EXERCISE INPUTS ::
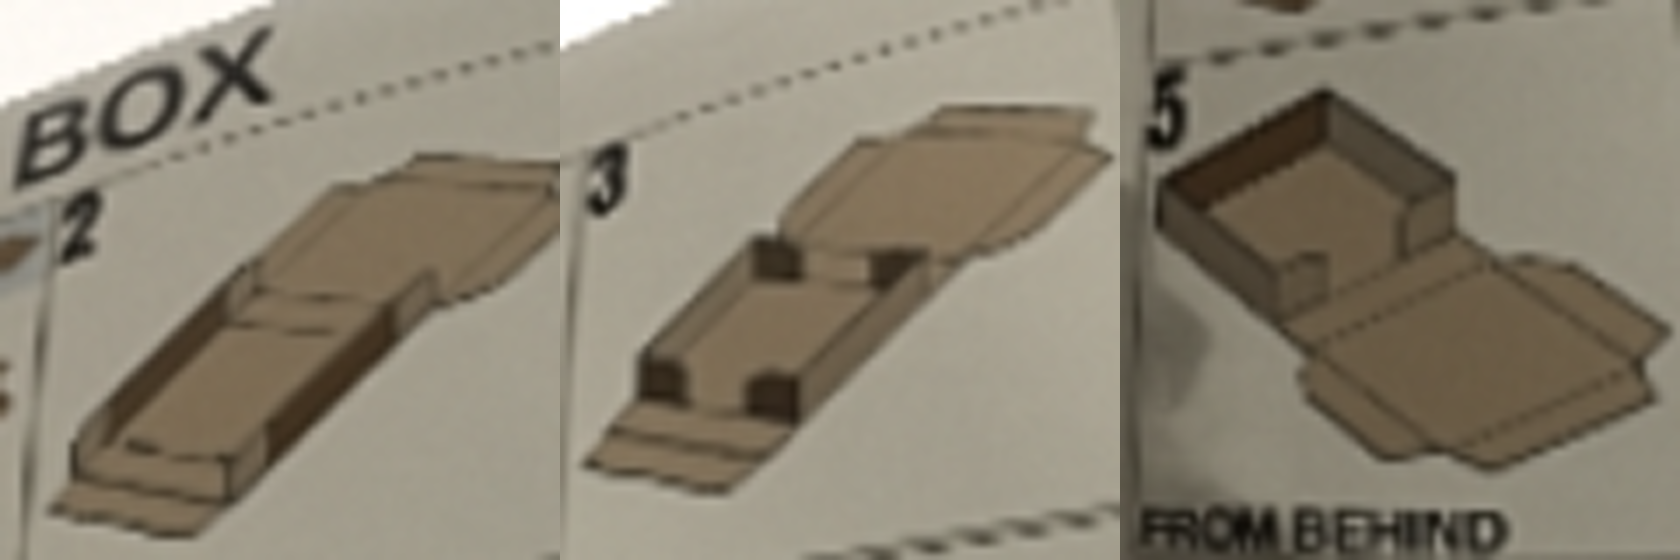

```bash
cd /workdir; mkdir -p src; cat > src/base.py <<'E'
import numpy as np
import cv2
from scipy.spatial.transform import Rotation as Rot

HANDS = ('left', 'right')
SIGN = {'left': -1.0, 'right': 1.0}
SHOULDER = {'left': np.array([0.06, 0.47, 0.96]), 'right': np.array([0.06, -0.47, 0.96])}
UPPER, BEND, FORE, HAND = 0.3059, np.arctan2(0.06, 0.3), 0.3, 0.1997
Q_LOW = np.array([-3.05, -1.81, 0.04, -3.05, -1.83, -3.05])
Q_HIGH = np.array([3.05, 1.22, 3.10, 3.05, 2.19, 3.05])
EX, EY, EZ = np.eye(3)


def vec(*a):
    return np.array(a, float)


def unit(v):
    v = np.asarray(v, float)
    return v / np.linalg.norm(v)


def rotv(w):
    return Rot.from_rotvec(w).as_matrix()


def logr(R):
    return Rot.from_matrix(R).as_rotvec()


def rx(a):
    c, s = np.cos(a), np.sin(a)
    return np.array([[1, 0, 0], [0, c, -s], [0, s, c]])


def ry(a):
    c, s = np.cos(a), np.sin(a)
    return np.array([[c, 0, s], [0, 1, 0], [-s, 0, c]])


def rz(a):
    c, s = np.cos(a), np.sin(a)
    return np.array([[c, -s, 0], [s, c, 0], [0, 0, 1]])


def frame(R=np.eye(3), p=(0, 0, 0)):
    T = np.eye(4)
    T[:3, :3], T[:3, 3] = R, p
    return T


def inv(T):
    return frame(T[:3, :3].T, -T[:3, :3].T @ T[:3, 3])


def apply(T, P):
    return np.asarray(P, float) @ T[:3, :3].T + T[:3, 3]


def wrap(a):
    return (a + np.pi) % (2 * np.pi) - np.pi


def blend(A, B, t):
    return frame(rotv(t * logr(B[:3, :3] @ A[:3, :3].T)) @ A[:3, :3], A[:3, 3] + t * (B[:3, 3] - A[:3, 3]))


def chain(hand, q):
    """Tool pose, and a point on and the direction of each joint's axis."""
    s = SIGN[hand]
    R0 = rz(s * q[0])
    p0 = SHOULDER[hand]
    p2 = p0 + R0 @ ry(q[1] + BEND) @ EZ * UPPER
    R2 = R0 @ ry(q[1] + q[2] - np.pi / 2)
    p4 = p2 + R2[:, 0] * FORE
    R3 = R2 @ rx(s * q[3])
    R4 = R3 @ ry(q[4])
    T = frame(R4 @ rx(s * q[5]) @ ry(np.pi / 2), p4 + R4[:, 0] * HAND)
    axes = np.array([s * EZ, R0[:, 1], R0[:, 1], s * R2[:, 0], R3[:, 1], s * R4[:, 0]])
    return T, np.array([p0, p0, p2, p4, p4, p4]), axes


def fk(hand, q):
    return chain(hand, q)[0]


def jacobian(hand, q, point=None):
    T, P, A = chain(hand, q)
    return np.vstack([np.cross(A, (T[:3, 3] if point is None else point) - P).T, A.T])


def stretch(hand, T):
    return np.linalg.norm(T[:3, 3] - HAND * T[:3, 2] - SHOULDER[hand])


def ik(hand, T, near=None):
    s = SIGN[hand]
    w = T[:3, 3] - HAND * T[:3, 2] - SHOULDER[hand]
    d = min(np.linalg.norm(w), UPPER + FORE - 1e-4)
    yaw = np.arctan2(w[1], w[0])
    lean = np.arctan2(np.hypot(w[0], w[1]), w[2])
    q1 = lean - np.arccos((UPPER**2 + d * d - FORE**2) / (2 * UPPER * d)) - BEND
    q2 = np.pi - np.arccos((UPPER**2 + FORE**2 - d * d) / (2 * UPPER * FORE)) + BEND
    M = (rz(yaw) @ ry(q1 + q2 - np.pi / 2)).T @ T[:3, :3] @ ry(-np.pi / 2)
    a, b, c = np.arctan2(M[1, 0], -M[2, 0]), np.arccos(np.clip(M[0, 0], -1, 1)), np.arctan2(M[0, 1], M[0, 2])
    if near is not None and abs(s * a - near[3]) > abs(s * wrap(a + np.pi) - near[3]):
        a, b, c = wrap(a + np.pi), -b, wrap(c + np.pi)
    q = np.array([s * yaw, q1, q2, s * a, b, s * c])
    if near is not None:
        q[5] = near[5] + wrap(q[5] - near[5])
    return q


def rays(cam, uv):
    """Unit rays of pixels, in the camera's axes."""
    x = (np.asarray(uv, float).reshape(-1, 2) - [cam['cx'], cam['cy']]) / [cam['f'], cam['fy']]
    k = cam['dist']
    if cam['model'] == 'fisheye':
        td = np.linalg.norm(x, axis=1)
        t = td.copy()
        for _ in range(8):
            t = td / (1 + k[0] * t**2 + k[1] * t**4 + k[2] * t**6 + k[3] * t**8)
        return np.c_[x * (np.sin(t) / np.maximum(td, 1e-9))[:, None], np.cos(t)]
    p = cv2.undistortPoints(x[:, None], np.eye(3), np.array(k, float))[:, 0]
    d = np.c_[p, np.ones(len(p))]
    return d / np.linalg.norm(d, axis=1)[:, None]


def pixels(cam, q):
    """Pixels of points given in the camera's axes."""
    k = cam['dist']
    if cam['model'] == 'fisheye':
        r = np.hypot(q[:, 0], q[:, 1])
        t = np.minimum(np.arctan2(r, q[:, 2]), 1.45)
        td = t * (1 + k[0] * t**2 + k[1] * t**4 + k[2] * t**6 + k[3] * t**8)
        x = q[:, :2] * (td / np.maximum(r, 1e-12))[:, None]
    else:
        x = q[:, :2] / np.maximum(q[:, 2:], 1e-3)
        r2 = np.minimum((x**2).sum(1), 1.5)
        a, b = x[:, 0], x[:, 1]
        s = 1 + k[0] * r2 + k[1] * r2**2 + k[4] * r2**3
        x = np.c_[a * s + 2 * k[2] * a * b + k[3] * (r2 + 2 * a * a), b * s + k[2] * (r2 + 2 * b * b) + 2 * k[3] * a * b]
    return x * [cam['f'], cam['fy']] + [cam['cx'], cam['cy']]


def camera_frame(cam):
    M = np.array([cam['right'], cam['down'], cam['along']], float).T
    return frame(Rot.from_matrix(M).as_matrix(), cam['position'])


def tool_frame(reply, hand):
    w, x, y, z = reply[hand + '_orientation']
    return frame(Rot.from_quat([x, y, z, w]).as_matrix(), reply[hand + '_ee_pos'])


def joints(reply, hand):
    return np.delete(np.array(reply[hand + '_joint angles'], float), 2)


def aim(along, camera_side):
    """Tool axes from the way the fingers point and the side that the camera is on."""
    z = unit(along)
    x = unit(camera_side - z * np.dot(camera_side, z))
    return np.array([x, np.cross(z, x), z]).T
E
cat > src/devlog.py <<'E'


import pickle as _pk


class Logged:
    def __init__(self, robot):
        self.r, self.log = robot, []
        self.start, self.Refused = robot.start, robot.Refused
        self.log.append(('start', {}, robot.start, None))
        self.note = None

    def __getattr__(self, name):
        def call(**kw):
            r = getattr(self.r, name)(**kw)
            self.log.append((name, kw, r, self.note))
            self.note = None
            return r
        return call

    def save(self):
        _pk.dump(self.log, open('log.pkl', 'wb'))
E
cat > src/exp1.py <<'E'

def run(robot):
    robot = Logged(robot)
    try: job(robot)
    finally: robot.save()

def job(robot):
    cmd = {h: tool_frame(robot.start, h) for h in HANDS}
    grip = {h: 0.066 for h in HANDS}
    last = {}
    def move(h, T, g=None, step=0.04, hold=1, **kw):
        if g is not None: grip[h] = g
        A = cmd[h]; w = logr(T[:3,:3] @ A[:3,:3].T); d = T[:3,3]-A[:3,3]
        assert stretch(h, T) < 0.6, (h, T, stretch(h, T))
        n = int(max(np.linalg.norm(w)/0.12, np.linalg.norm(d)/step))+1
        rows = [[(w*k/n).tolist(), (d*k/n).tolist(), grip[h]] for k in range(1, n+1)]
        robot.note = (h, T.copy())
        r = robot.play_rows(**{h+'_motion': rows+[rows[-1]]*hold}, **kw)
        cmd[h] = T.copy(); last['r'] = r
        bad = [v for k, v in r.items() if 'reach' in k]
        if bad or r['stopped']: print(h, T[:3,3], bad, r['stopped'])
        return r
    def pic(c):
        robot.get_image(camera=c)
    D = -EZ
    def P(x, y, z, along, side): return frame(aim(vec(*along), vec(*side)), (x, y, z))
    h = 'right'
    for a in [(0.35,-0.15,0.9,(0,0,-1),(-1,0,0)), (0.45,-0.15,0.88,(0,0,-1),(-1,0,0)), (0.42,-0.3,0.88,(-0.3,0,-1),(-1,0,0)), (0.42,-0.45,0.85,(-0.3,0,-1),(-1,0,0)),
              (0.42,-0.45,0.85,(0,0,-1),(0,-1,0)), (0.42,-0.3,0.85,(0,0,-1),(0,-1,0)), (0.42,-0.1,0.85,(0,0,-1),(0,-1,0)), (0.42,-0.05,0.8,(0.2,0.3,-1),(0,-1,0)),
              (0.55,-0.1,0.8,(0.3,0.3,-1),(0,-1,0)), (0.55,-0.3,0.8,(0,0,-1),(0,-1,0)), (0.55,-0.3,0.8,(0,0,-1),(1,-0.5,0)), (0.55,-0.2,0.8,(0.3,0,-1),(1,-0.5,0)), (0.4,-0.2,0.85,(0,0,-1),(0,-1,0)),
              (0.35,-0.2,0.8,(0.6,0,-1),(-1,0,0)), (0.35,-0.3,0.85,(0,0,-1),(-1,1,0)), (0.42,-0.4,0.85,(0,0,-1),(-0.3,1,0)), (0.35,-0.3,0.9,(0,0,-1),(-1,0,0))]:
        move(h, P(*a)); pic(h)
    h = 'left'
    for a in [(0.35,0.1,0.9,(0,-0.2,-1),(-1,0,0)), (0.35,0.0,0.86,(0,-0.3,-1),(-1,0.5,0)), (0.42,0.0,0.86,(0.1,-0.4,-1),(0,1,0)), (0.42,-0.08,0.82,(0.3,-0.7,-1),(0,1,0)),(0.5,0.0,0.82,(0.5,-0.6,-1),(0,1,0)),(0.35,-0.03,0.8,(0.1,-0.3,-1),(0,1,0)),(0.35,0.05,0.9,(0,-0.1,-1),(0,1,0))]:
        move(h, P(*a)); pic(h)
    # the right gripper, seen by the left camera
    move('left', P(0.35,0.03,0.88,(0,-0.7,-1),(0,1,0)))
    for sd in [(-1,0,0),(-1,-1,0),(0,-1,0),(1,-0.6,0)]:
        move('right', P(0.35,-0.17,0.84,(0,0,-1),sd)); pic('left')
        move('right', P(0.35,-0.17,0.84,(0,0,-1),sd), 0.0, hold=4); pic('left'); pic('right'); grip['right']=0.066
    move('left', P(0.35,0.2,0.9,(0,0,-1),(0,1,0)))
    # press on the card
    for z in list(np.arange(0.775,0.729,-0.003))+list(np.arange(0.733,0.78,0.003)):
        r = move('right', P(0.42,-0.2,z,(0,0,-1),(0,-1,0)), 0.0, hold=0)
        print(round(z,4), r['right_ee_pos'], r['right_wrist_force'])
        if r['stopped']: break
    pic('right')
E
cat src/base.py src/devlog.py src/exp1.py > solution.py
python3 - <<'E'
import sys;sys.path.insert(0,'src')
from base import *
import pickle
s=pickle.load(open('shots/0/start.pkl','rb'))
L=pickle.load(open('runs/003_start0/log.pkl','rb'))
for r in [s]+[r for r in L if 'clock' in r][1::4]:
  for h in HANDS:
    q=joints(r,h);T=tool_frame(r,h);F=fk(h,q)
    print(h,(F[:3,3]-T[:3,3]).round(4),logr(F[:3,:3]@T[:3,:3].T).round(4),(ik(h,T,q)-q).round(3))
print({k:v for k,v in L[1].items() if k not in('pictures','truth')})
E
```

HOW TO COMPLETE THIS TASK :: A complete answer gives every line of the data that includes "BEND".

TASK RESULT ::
UPPER, BEND, FORE, HAND = 0.3059, np.arctan2(0.06, 0.3), 0.3, 0.1997
    p2 = p0 + R0 @ ry(q[1] + BEND) @ EZ * UPPER
    q1 = lean - np.arccos((UPPER**2 + d * d - FORE**2) / (2 * UPPER * d)) - BEND
    q2 = np.pi - np.arccos((UPPER**2 + FORE**2 - d * d) / (2 * UPPER * FORE)) + BEND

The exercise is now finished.